Mayoral hopeful Brad Lander urged the former Biden administration to yank up to $4 billion in US funding to Israel if certain conditions weren’t met — peddling the threat seven months before the Oct. 7 massacre.
Lander said that if the Jewish state failed to honor human rights or kept building settlements in Palestinian territories, the Democratic White House should pull the aid.
“Biden and [Secretary of State Antony] Blinken need to recognize that times have changed. The Democratic Party cannot continue toeing the AIPAC [American Israel Public Affairs Committee] line,” said Lander, the city comptroller, in a column he penned for the Israeli publication Haaretz on March 2, 2023.
“We cannot continue to write a blank check to an increasingly authoritarian regime,” Lander said.
He wrote the column seven months before Hamas’s infamous Oct. 7, 2023, invasion of Israel that slaughtered 1,200 people and abducted scores of hostages, including some who are still being held in Gaza, triggering the ongoing Mideast war.
“If our goal is to support Israel as the Middle East’s only Democracy, as a partner in what Biden officials call the ‘rules-based international order,’ then that support must be tied to following the rules, respecting rights and acting democratically,” Landers wrote at the time. “And there must be consequences for not doing so.
“The nearly $4 billion of American military aid to Israel each year cannot fund [Israeli Prime Minister] Bibi [Netanyahu], [National Security Minister Itamar] Ben-Gvir and [Finance Minister Bezalel Yoel] Smotrich’s erosion of democratic institutions, or their illegal settlements, home demolitions or military detention of children.”
Lander acknowledged that he didn’t know whether pulling US aid to Israel would change Netanyahu’s actions.
“But standing up for democracy, human rights and international law is the only place to start. It’s a big part of what motivated American support for Israel to begin with,” Lander said, claiming his view is part of the “mainstream position” of the majority of American Jews and particularly young American Jews.
Staunch backers of Israel accused Lander of being a foe of the Jewish state.
“Brad Lander has a long history of using his Jewish identity as a weapon to empower antisemitic causes, candidates and organizations that harm our community for his own political gains,” state Assemblyman Sam Berger (D-Queens) told The Post.

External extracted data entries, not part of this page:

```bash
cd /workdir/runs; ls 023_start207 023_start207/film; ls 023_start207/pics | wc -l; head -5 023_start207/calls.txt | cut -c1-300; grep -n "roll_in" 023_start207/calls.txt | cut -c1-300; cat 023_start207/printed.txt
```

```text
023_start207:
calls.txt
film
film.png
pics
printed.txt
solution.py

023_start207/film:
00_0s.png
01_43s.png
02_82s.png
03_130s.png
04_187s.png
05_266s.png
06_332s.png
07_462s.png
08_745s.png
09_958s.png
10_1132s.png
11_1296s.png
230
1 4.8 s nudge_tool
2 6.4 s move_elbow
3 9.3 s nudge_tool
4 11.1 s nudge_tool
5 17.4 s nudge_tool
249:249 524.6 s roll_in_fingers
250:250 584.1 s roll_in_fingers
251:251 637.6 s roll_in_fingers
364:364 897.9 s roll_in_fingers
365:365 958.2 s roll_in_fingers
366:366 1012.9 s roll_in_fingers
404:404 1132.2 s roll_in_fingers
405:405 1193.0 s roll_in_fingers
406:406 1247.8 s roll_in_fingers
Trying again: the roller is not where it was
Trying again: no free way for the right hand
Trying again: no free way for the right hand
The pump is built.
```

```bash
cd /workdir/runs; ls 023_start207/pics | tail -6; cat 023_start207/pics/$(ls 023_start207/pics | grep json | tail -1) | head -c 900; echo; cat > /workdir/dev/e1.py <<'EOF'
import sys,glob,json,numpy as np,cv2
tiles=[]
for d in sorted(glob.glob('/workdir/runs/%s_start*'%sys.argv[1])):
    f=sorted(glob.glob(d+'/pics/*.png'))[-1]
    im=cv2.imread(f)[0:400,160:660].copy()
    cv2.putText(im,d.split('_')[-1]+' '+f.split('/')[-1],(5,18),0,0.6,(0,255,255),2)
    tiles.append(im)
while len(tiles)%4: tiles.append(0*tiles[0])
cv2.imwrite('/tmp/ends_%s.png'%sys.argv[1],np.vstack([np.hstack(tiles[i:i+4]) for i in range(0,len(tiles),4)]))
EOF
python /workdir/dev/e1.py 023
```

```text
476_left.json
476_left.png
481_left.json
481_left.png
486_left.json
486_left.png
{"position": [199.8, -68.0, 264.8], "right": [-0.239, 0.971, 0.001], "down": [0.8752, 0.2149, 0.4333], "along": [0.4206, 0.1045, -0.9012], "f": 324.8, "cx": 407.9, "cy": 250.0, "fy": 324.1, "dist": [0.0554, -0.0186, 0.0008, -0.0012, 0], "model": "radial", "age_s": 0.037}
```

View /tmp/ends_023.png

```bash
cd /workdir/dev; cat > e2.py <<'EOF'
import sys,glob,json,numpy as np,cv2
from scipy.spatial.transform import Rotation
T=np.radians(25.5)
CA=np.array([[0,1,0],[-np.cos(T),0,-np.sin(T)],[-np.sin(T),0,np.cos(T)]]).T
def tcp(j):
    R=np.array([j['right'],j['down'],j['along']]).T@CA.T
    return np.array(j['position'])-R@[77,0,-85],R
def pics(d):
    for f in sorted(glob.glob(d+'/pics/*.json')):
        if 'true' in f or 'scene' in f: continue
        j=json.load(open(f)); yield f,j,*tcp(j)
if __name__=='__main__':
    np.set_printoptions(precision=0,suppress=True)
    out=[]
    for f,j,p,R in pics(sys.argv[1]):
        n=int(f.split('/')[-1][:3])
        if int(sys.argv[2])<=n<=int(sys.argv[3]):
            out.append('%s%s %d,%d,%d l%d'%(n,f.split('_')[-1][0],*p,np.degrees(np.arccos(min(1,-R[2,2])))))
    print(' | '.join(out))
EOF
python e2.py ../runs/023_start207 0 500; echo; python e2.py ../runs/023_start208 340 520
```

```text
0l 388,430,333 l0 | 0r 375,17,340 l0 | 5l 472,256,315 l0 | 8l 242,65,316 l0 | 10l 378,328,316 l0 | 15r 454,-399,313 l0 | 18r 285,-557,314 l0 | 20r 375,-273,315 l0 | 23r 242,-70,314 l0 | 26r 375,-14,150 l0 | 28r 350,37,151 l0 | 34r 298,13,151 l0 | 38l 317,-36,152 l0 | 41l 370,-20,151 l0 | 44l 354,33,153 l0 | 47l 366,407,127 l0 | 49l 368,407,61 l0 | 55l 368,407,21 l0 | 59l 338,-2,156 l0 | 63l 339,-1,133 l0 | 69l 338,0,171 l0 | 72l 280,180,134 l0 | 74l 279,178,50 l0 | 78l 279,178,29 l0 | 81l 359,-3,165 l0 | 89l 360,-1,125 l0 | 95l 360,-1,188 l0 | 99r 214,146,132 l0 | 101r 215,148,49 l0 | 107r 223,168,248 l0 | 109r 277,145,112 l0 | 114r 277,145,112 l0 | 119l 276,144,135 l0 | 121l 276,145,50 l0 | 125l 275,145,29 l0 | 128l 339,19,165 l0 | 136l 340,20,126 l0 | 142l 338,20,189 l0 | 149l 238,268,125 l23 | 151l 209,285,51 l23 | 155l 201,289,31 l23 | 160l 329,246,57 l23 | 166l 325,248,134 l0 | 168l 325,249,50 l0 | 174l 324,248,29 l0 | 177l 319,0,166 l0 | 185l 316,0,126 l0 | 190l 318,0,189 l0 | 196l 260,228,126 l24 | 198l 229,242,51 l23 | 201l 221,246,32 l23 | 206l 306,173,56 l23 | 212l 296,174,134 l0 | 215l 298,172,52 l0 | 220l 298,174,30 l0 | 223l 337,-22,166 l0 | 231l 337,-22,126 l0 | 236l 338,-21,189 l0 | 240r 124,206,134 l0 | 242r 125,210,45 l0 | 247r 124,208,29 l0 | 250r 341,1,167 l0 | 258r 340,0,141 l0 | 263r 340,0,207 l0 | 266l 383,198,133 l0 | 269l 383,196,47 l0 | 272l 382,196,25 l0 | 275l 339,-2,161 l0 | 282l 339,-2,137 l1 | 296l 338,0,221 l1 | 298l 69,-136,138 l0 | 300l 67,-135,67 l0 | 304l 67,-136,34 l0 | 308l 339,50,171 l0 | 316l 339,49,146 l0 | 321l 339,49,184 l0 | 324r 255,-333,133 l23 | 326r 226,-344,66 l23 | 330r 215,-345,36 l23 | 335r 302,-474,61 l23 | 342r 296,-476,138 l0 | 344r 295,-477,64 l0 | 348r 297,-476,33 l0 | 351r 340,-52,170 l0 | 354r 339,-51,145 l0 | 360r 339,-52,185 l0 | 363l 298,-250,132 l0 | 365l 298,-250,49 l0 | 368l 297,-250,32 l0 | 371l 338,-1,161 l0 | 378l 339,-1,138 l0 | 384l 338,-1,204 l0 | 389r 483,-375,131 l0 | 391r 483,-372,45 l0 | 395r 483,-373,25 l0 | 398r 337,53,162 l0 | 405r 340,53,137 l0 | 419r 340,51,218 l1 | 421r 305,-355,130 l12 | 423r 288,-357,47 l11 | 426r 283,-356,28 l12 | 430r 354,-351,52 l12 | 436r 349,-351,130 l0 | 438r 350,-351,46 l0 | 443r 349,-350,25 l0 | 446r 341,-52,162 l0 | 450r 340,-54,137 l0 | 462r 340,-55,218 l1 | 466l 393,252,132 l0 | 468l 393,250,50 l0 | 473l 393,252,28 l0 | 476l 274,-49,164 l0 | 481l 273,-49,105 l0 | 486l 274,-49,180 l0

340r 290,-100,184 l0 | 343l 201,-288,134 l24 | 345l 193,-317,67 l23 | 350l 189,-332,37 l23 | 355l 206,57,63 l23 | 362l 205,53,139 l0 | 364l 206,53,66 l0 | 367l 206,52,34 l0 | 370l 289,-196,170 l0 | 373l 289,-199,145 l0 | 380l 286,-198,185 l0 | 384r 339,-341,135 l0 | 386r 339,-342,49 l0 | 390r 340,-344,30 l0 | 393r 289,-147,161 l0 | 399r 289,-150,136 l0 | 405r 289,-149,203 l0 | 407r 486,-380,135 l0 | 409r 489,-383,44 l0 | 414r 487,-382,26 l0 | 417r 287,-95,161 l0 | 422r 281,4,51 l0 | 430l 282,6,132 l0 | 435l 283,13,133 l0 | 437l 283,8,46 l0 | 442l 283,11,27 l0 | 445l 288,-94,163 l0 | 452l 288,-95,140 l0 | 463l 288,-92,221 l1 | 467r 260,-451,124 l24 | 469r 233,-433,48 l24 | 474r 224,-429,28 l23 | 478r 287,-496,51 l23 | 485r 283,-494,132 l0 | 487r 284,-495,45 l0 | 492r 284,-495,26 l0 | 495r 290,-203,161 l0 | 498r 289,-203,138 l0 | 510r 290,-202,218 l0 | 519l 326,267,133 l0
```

State Sen. Simcha Felder, who just won a special election to the City Council and represents the heavily orthodox Jewish, pro-Israel community of Borough Park, said, “There’s no way in the world I can vote for him.
“Lander is anti-Israel. I don’t think there’s anything Israel can do to satisfy him — under any government. It’s a terrible thing,” Felder said.
“I think he would be happier if Israel were under British rule.”
Lander, who oversees the city’s pension funds, has been accused of divesting from Israeli bonds.
On Sunday, Lander, through his campaign, said his position is that the US should keep funding Israel’s Iron Dome defense system and related defensive weapons systems to intercept the missiles launched at it by Iran or Hamas or Hezbollah.
Lander has opposed the US funding of 2,000-pound bombs and other offensive weapons that Israel has been dropping on Gaza.
In his opinion piece from two years ago, Lander complained that the “far-right” government headed by Netanyahu was undermining Israel’s judiciary and “eroding religious pluralism” in the country while “simultaneously entrenching control over Palestinians, demolishing their homes and expanding illegal settlements.”
“Through their actions both inside and out of Israel’s 1948 borders, they are sabotaging the vision of Israel as a Jewish and democratic state – a vision that has inspired Jews for over a century,” he wrote.
He complained that Israel’s government was intent on extending a policy that has “long denied Palestinians living under occupation for over 50 years the benefits of democracy, self-determination, or basic human rights. Any meaningful commitment to a democratic future for Israel requires an end to the occupation – not its entrenchment.”